So, here's something I learned during 2023's National Road Safety Week (NSRW, May 14 to 21). It appears that we're not all playing nice when it comes to sharing the road with learner drivers.
According to Road Safety Education Limited (RSE) - the folks who run the RYDA program in over 660 high schools across Australia and New Zealand - 87 per cent of young people learning to drive experience negative behaviour from other road users.
As a result of their survey, "students reported that while displaying their L plates they have experienced negative behaviour from drivers including tailgating (70 per cent), aggressive overtaking (66 per cent), road rage (29 per cent), honking horns (46 per cent) and flashing lights (26 per cent)," an RSE statement said.
"One student even reported that another driver got out of their car and pointed aggressively at them."
To me that level of belligerence is both appalling and unsurprising.
I think we as Australians might be just as guilty as the Americans when it comes to not realising that in the vast majority of locations we've planned our transport needs - for people and for goods - around the use of roads.

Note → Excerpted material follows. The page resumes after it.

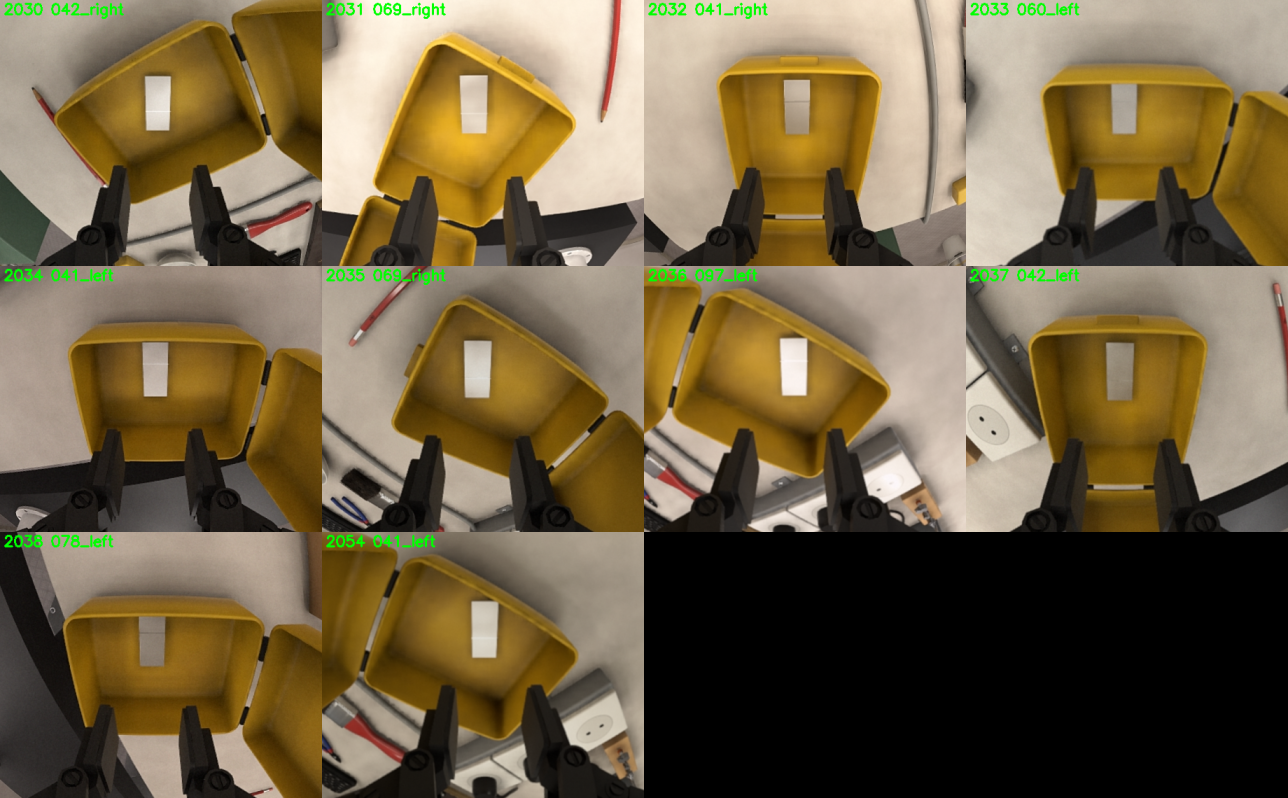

That means the vast majority of young people who don't live and work or study right in the heart of a metro area, need to learn to drive as soon as they are allowed to. And unless we build lots of closed-off training facilities everywhere (and possibly start getting high schools to actually teach them all how to drive), that will mean having them learn on public roads among all other drivers, in their own time.
The problem is, at least some people remain far too thick and self-centred to realise they need to share the road with others and other types of users. That means necessities like constantly looking where you're going, no matter how much technology you currently have to help you, and being patient because whomever you think is in your way, most have no choice other than to use the road network, whether they're a driver or a passenger.
I suspect that the aggressive behaviour of some is only symptomatic though, because the other thing I noticed was that the horrific crash of May 16 (the same day that NSRW's theme for the day was "Road safety for young people") was the second time in less than nine months that a B-double had cannoned into a coach carrying Victorian school children, causing horrific injuries and trauma including loss of limb.
From a physics point of view, the cause for both crashes was the same. The coach had slowed or stopped because it was supposed to (for a slow zone on the freeway in September; to make a right turn in May), and the B-double didn't slow or stop and pummelled into the back of it.
Also, just looking at the photos of the vehicle damage from each crash it's quite obvious that September's impact was significantly harder.
National Road Safety Week's overall theme for 2023 has been "Pledge to drive so others survive".
Their website - roadsafetyweek.com.au - also asks you to actually pledge the following:
- I pledge to drive as if my loved ones are on the road ahead.
- I will remove all distractions and never use my mobile phone while driving.
- I will not put other people at risk by speeding, driving while tired or under the influence of alcohol/drugs.
- I will protect all vulnerable road users, especially those whose job places them in harm's way, by slowing down and giving them the space they need to be safe.
Two days after the May crash - after the truck driver had been charged and released on bail - fewer than 60,000 pledges (just a simple click on their website) had been made.
It's not just important for one week of the year though.
We have to get it through everyone's heads that most road users - including passengers - have no choice.
From our individual behaviour to transport planning though, we really need to remember that most other uses rely on the road network, including children.